Nawfal explains that a real economic improvement had to include the following: a port, an industrial area, an airport, the opening of borders and full work permits in Israel. This would be a strategic plan to achieve lasting peace, rather than the failures that have emerged over the last 100 years.
Palestinians have dismissed US President Donald Trump's new Middle East peace plan from January as a conspiracy.
According to Nawfal, the crisis in Gaza can be solved by Washington and Cairo, together with the UN, engaging the international community to take responsibility for peace and conflict solutions rather than military escalation. New proposals should alleviate the humanitarian crisis, such as power and water shortages, provide greater freedom of movement for individuals in Gaza, and open up for exports and imports. Such freedom for Gaza will facilitate and open the door to the whole world.
According to Nawfal, such a sustainable political agreement must include both Hamas, the PA (Palestinian Authority of the West Bank) and Israel. Here, Hamas must agree to a long-term ceasefire and the gradual disarmament of its weapons. The PA must gradually regain control of Gaza in cooperation with Hamas. At the same time must Israel agree to significantly minimize its siege of Gaza – as part of a new ceasefire agreement.
Maisara Zaunoun
At the port area of Gaza, MODERN TIMES meets the family of Maisara Zaunoun. They jog with theirs in a short break between school exams. They express genuine concern about the UN warning and the US new plan:
'I'm getting very anxious. I always think about emigrating, to find a safe place for my family and children ", says Zaunoun. He is 47 years old, the father of five children and lives in the city of Bait Lahia, in northern Gaza:
"My concerns are based on the fact that unemployment is rising daily. The situation is getting worse, I see no solution on the horizon. Many of us have endured this miserable reality for years. But our fears are now stronger, especially due to higher living costs in Gaza, and not least because the salinity of the water tastes almost as salty as the water in the Mediterranean. " Zaunoun runs a car wash himself.
Ala'a Jabari
Ala'a Jabari, a specialist in international development and cooperation, tells MODERN TIMES that in recent years the financial situation has been about being resolved through salaries and external assistance. But he mentions India for example with pioneering experiences where unemployment was solved by the government investing in technology and data programming.
He thus believes that Gaza can adapt in the same way as India, by investing in technology to create new markets and job opportunities: "The Gaza government can invest in young people by teaching them programming, for example from smartphone applications," adds Jabari. to.
The Great March of Return
In the 1920s, the early Zionists believed that an improvement in the standard of living of the Arabs would reduce their opposition to the Zionist project. After the war in 1967, Israeli Moshe Dayan and his supporters expected greenhouses with mulberries (similar to blackberries) and open bridges between the West Bank and Jordan, to ensure a lasting coexistence.

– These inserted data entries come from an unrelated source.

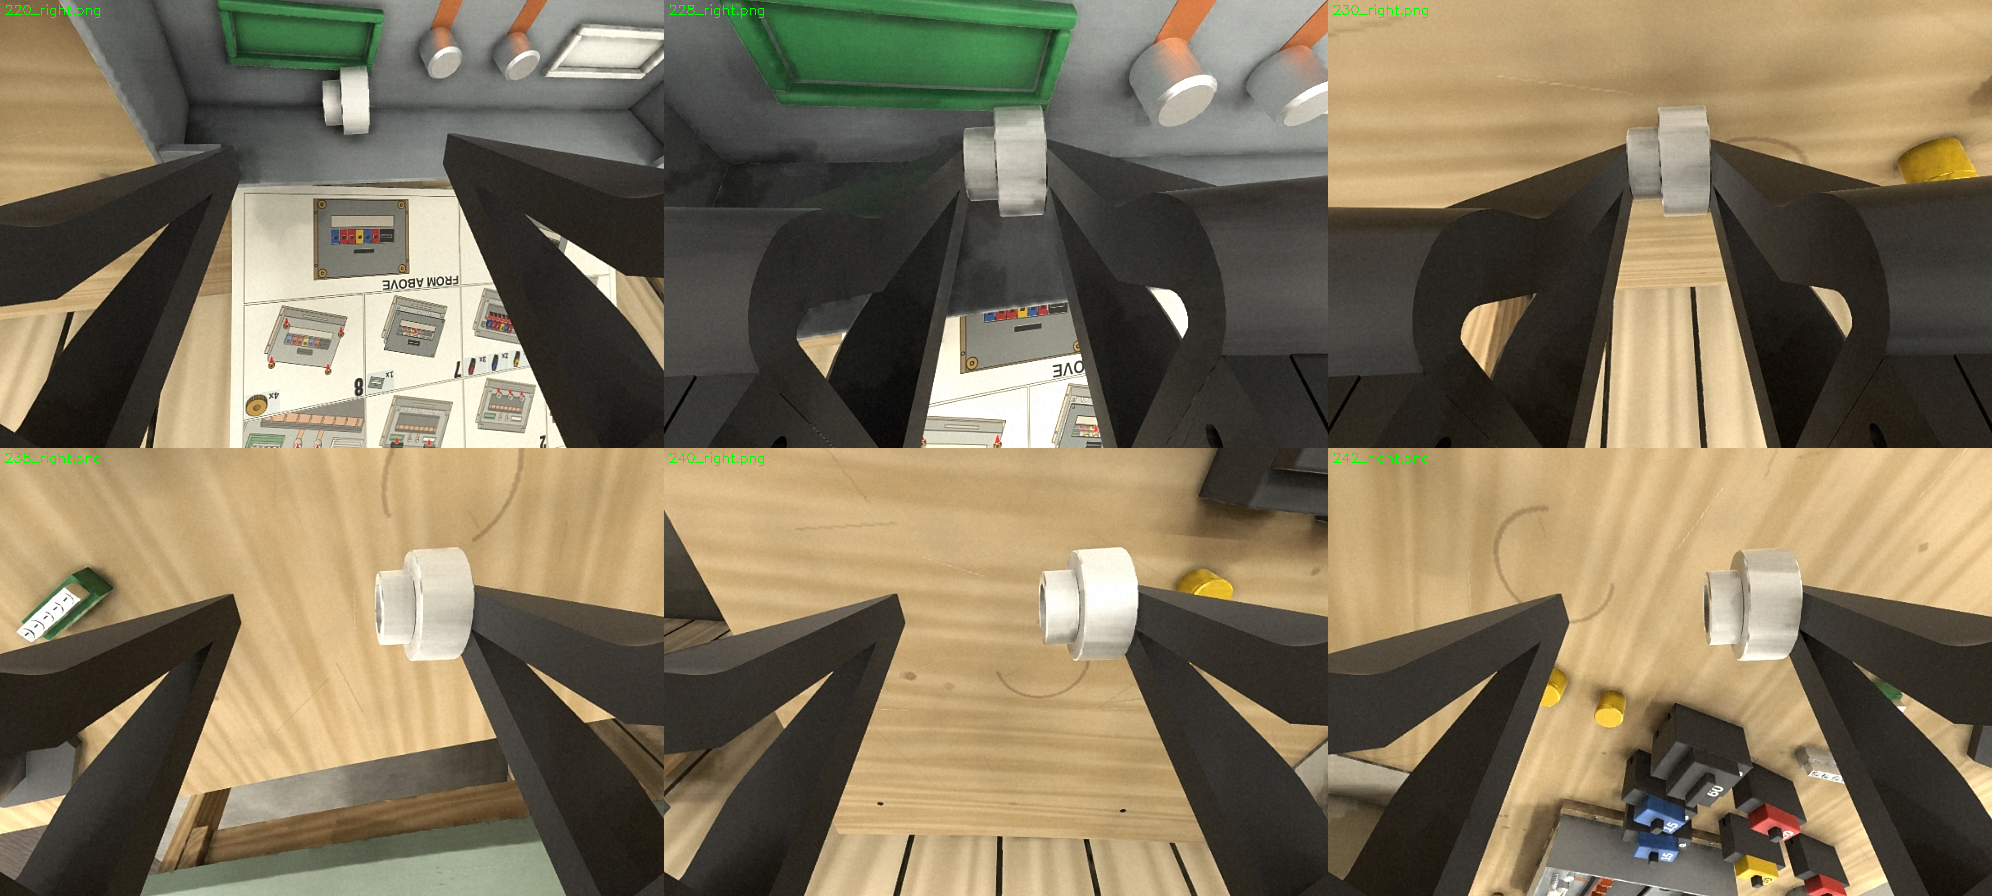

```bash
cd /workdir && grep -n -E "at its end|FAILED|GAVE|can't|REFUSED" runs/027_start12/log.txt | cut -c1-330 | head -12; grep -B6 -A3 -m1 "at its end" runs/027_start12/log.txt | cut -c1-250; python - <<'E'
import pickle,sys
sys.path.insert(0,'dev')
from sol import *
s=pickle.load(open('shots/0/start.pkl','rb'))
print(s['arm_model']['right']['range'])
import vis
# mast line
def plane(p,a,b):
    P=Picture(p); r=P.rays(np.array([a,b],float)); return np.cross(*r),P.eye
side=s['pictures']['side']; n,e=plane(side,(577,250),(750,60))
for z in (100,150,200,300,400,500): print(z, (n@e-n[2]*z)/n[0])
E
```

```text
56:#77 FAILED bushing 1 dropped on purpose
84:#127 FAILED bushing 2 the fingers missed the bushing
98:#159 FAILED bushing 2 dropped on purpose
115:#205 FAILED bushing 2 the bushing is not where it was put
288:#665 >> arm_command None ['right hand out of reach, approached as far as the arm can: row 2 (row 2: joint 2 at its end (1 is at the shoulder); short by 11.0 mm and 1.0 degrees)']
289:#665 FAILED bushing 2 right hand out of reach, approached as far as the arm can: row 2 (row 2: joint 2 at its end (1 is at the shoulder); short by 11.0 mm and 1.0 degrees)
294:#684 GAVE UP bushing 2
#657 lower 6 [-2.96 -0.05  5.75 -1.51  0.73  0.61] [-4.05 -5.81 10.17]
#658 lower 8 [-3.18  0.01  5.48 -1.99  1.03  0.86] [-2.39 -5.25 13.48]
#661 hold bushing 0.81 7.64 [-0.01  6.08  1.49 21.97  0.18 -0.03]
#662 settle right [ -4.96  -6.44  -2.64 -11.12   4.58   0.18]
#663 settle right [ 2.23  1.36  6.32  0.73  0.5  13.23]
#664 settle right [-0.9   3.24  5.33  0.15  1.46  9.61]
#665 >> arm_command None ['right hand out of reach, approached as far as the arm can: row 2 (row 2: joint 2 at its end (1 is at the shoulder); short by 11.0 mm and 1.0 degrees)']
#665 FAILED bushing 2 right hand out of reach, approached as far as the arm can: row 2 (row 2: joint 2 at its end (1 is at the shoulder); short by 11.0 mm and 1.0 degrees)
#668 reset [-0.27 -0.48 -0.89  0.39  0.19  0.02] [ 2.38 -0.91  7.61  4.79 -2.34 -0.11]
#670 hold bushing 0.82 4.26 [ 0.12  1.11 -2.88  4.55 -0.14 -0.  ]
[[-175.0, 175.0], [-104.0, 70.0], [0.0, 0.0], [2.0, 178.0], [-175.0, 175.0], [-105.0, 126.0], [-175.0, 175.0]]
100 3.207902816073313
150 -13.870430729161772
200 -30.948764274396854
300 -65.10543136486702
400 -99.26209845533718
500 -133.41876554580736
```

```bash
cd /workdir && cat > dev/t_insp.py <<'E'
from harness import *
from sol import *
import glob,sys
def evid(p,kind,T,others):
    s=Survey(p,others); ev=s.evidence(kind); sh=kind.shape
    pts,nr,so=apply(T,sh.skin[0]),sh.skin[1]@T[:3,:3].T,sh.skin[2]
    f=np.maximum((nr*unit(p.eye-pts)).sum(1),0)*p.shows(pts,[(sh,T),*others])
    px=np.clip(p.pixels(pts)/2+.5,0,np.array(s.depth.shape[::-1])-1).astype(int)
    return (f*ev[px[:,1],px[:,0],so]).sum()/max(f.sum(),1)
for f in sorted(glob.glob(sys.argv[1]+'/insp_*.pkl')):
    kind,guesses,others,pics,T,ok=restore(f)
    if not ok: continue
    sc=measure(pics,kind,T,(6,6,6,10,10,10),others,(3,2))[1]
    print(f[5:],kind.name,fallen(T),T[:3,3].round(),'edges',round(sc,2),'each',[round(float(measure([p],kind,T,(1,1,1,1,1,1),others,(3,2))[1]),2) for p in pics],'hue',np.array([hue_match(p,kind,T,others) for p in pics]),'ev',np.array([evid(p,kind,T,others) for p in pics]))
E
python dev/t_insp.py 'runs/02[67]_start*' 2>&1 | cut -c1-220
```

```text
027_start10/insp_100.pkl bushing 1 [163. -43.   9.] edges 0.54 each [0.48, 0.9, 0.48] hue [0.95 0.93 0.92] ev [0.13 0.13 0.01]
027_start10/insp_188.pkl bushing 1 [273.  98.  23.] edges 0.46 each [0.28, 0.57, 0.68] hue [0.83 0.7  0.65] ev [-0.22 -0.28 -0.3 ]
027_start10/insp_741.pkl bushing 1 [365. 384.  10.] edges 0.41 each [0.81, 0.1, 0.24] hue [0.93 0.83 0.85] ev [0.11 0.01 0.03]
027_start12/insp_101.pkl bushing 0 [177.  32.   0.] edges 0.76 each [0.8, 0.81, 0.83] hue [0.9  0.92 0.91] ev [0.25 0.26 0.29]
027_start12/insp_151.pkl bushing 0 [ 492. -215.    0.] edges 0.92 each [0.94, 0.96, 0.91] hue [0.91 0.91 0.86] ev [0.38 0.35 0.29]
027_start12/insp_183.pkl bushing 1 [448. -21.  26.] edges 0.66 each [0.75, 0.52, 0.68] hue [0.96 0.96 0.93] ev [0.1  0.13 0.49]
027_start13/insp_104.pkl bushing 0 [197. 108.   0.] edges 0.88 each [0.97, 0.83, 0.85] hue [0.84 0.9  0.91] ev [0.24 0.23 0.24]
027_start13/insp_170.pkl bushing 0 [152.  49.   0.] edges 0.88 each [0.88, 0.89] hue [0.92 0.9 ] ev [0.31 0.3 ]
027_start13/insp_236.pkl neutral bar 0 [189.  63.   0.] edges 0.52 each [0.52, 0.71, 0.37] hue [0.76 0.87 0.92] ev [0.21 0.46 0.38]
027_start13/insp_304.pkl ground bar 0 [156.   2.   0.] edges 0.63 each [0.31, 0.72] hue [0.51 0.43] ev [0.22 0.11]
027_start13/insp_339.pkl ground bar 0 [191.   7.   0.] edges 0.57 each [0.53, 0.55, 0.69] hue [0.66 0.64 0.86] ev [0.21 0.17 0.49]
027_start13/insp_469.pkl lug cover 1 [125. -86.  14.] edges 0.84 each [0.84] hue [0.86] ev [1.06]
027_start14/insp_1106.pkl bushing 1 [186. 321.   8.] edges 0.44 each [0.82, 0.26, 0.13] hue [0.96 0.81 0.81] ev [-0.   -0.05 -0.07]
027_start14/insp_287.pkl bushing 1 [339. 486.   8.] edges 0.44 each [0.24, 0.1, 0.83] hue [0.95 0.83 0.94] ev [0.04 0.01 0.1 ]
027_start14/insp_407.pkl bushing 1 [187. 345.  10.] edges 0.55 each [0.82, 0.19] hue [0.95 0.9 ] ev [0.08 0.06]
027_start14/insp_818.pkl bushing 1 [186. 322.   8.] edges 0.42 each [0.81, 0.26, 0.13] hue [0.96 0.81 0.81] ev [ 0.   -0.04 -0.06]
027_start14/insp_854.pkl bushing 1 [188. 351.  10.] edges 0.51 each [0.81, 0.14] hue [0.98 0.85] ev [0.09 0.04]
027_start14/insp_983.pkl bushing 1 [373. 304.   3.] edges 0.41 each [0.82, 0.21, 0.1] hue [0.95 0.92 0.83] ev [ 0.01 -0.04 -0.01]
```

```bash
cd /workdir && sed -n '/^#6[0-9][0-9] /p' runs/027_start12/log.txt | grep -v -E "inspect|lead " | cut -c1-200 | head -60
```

The UN warning in the old Gaza 2020 report did not help. In any case, Israel did not take it seriously.
The people of Gaza also reacted with hopelessness in 2018, when they realized that there was no solution in sight. With the protests, called The Great March of Return, young Palestinians in Gaza – the vast majority of the population – showed the world that it is not just food and water they need to survive. They need freedom, dignity and hope.